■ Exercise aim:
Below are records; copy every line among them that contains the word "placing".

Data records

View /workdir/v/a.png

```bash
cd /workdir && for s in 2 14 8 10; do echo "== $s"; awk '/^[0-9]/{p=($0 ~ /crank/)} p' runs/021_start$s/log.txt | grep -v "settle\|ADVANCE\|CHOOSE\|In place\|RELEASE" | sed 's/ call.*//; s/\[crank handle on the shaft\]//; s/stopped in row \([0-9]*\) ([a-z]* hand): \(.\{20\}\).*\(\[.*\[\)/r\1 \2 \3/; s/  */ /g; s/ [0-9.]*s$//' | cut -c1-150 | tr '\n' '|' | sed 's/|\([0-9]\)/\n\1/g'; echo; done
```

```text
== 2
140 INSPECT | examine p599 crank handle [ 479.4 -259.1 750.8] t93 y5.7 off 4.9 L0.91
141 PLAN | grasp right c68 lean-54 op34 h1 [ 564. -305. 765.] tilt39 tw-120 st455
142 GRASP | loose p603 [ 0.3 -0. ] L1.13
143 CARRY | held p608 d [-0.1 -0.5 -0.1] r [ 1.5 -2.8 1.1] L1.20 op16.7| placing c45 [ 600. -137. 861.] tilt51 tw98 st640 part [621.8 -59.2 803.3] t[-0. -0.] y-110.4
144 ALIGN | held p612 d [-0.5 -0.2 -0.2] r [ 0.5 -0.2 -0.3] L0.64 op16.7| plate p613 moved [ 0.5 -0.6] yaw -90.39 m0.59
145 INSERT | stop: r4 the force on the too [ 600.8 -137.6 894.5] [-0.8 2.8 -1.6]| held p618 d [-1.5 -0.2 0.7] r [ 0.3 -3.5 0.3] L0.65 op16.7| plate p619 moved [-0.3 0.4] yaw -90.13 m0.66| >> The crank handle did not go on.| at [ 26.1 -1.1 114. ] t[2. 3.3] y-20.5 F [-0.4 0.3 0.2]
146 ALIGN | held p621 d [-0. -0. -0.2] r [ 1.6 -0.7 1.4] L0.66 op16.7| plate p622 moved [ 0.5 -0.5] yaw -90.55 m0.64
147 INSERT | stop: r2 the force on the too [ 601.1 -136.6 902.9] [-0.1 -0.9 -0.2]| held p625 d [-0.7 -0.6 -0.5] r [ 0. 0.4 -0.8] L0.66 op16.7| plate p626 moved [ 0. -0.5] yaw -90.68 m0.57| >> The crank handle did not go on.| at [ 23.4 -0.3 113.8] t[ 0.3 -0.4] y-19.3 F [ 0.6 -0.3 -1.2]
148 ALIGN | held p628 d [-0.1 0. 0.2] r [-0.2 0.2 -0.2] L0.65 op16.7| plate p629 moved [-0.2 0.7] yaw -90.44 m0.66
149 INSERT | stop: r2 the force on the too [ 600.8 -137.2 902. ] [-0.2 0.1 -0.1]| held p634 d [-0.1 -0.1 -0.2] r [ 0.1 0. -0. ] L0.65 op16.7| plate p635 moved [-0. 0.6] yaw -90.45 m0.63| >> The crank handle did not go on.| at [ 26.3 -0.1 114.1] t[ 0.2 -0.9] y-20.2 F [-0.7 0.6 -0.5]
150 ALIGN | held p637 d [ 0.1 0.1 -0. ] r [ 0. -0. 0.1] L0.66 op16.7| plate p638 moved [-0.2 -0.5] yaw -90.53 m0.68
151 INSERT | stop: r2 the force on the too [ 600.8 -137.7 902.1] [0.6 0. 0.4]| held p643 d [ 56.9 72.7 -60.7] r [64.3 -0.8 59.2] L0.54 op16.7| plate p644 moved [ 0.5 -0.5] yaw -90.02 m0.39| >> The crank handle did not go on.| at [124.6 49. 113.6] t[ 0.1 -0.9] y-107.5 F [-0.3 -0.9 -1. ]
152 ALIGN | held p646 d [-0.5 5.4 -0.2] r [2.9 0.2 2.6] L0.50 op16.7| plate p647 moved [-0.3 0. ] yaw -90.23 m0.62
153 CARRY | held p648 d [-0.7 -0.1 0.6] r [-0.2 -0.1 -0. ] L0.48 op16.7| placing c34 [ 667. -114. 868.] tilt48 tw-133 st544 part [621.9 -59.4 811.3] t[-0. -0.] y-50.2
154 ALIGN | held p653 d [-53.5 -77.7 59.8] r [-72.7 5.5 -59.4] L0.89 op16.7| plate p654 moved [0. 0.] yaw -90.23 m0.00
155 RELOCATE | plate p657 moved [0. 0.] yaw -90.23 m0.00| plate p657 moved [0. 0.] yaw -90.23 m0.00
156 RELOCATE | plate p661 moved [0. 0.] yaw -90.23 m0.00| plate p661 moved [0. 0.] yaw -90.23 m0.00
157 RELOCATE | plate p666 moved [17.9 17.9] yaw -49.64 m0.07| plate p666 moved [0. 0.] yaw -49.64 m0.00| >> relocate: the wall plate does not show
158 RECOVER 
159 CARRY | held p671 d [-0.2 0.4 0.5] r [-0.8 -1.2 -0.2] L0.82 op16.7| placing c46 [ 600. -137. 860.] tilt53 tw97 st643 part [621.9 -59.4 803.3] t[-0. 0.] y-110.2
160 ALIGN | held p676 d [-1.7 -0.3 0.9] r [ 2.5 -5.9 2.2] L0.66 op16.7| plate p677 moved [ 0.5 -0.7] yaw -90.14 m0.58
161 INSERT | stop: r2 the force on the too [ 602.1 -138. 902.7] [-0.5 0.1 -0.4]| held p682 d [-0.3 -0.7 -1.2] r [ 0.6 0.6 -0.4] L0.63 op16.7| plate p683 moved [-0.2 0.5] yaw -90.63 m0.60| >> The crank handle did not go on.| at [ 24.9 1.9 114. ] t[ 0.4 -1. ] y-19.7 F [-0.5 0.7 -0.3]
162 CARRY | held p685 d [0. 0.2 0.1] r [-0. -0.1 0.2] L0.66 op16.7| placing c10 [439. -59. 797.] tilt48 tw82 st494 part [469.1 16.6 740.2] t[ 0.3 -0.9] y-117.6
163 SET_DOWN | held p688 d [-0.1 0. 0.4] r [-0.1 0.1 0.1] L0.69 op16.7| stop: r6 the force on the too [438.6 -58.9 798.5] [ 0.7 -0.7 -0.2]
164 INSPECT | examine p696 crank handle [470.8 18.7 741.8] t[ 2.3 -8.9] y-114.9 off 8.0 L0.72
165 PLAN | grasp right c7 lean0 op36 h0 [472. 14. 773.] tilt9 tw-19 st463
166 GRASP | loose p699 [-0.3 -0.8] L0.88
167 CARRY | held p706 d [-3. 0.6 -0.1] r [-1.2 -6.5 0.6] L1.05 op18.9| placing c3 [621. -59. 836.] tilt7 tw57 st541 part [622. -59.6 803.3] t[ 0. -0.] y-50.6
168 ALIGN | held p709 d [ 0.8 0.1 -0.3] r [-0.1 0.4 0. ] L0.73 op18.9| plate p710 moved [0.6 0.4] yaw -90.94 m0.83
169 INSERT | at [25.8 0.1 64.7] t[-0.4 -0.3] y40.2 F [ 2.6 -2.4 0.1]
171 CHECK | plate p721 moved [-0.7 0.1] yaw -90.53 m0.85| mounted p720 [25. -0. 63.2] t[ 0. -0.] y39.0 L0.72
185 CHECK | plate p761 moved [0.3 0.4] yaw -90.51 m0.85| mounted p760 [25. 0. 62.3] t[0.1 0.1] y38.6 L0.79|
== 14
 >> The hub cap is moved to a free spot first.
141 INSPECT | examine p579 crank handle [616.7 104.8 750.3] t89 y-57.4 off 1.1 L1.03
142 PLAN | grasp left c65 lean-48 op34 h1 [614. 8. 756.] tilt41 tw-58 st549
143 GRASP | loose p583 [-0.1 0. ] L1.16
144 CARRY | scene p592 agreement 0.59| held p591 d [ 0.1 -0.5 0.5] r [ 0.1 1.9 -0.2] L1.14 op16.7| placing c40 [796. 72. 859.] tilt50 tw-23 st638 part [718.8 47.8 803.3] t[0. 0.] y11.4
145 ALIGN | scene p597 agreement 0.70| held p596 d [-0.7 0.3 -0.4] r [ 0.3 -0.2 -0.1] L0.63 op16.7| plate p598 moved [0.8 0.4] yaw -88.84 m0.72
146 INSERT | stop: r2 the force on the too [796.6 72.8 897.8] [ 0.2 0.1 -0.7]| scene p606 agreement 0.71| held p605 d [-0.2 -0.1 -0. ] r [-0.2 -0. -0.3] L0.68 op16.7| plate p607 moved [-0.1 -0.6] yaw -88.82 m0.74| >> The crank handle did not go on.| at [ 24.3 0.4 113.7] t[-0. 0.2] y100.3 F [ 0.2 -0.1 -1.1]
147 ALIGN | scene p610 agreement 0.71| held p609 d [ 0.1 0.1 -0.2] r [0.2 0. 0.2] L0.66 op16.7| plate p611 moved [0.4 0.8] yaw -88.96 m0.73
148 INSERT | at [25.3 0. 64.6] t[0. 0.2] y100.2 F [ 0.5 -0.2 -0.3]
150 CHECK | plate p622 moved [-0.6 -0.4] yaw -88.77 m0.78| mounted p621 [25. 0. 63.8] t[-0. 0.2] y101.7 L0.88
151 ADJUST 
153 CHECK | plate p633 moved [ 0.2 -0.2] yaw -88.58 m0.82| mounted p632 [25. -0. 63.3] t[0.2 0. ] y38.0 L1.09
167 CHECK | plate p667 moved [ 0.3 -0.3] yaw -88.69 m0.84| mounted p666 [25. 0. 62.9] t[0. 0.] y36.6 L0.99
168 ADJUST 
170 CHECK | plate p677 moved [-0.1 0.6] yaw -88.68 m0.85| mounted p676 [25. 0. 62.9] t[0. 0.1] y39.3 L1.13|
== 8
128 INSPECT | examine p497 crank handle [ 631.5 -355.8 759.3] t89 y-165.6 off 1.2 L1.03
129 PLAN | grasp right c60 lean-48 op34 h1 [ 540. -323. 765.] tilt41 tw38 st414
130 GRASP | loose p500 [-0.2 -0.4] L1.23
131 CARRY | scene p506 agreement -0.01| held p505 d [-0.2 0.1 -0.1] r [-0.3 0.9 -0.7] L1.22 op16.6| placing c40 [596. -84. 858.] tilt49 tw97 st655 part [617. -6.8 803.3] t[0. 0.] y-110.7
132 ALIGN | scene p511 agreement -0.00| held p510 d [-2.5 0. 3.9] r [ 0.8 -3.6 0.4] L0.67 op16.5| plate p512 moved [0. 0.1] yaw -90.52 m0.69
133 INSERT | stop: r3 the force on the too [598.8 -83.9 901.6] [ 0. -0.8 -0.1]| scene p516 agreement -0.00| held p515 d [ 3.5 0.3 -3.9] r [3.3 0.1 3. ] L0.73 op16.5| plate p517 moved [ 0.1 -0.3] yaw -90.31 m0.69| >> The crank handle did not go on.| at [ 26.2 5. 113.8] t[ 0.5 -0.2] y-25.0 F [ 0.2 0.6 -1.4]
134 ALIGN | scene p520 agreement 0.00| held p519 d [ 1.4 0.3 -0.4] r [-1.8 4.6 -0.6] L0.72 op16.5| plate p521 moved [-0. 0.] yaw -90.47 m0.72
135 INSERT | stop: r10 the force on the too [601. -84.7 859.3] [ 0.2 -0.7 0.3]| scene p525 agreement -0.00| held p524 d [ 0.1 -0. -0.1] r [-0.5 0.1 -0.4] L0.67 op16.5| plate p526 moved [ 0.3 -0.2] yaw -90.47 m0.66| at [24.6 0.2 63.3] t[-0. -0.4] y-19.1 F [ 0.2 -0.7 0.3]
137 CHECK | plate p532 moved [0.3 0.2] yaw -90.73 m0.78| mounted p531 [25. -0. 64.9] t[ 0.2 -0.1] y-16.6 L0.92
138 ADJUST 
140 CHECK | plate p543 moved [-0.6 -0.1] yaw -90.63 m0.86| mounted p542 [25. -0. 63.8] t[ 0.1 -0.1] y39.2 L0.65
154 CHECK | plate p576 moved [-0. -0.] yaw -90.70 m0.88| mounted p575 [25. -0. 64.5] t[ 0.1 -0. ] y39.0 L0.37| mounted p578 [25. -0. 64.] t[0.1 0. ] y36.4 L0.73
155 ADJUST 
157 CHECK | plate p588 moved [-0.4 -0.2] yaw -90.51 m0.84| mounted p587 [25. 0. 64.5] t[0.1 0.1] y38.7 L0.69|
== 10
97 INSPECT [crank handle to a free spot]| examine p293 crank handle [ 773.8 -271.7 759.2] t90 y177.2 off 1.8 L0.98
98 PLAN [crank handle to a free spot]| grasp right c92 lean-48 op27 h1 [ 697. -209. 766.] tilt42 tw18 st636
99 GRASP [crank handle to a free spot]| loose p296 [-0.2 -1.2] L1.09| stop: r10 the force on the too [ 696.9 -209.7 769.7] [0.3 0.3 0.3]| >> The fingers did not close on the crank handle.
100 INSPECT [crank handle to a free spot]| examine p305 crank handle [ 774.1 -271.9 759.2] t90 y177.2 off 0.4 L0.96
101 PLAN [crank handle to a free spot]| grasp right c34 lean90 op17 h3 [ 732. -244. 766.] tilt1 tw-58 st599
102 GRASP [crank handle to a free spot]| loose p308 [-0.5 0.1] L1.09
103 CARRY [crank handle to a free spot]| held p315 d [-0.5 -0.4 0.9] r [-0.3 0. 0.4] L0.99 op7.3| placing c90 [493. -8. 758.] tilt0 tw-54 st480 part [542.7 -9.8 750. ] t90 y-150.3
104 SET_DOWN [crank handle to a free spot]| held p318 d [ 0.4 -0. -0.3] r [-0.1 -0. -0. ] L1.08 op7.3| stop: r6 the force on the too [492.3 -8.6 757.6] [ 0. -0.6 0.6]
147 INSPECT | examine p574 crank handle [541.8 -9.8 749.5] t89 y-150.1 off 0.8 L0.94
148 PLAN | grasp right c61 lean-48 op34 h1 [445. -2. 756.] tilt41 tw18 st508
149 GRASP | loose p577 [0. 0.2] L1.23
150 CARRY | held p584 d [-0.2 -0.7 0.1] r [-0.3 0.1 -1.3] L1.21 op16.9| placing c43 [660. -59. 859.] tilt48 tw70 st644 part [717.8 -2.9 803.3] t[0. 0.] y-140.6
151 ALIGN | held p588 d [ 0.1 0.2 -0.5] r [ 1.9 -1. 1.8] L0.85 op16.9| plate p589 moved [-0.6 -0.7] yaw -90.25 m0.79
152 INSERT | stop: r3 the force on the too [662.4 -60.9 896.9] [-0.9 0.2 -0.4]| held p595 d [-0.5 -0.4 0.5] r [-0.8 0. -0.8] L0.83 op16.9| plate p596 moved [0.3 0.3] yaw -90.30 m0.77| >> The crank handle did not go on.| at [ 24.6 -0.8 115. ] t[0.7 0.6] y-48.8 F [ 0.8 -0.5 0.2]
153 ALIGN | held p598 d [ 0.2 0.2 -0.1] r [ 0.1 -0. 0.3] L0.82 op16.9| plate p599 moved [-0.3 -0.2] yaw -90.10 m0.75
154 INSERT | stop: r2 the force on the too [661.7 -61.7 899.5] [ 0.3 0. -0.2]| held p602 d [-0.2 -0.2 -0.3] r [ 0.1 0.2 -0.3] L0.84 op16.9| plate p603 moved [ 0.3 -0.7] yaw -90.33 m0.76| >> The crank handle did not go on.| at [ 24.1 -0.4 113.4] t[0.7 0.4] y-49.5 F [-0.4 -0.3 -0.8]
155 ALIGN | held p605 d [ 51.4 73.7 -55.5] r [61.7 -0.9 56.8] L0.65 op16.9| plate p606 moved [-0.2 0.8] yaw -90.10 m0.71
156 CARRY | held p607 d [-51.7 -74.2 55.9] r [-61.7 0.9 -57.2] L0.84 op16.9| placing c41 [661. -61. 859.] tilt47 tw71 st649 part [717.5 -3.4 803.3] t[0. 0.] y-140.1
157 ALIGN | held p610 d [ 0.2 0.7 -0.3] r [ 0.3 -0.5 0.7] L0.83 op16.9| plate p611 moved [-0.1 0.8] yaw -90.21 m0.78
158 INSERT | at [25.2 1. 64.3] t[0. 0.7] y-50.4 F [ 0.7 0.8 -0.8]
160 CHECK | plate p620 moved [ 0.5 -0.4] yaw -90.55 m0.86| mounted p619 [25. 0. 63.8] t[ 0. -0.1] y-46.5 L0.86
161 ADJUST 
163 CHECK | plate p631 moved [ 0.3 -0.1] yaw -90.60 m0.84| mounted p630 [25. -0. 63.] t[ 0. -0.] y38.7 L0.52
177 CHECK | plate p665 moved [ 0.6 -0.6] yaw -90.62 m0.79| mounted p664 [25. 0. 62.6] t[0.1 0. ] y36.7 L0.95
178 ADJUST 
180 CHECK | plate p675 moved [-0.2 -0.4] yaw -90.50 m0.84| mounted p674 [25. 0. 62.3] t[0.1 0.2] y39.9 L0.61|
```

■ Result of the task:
143 CARRY | held p608 d [-0.1 -0.5 -0.1] r [ 1.5 -2.8 1.1] L1.20 op16.7| placing c45 [ 600. -137. 861.] tilt51 tw98 st640 part [621.8 -59.2 803.3] t[-0. -0.] y-110.4
153 CARRY | held p648 d [-0.7 -0.1 0.6] r [-0.2 -0.1 -0. ] L0.48 op16.7| placing c34 [ 667. -114. 868.] tilt48 tw-133 st544 part [621.9 -59.4 811.3] t[-0. -0.] y-50.2
159 CARRY | held p671 d [-0.2 0.4 0.5] r [-0.8 -1.2 -0.2] L0.82 op16.7| placing c46 [ 600. -137. 860.] tilt53 tw97 st643 part [621.9 -59.4 803.3] t[-0. 0.] y-110.2
162 CARRY | held p685 d [0. 0.2 0.1] r [-0. -0.1 0.2] L0.66 op16.7| placing c10 [439. -59. 797.] tilt48 tw82 st494 part [469.1 16.6 740.2] t[ 0.3 -0.9] y-117.6
167 CARRY | held p706 d [-3. 0.6 -0.1] r [-1.2 -6.5 0.6] L1.05 op18.9| placing c3 [621. -59. 836.] tilt7 tw57 st541 part [622. -59.6 803.3] t[ 0. -0.] y-50.6
144 CARRY | scene p592 agreement 0.59| held p591 d [ 0.1 -0.5 0.5] r [ 0.1 1.9 -0.2] L1.14 op16.7| placing c40 [796. 72. 859.] tilt50 tw-23 st638 part [718.8 47.8 803.3] t[0. 0.] y11.4
131 CARRY | scene p506 agreement -0.01| held p505 d [-0.2 0.1 -0.1] r [-0.3 0.9 -0.7] L1.22 op16.6| placing c40 [596. -84. 858.] tilt49 tw97 st655 part [617. -6.8 803.3] t[0. 0.] y-110.7
103 CARRY [crank handle to a free spot]| held p315 d [-0.5 -0.4 0.9] r [-0.3 0. 0.4] L0.99 op7.3| placing c90 [493. -8. 758.] tilt0 tw-54 st480 part [542.7 -9.8 750. ] t90 y-150.3
150 CARRY | held p584 d [-0.2 -0.7 0.1] r [-0.3 0.1 -1.3] L1.21 op16.9| placing c43 [660. -59. 859.] tilt48 tw70 st644 part [717.8 -2.9 803.3] t[0. 0.] y-140.6
156 CARRY | held p607 d [-51.7 -74.2 55.9] r [-61.7 0.9 -57.2] L0.84 op16.9| placing c41 [661. -61. 859.] tilt47 tw71 st649 part [717.5 -3.4 803.3] t[0. 0.] y-140.1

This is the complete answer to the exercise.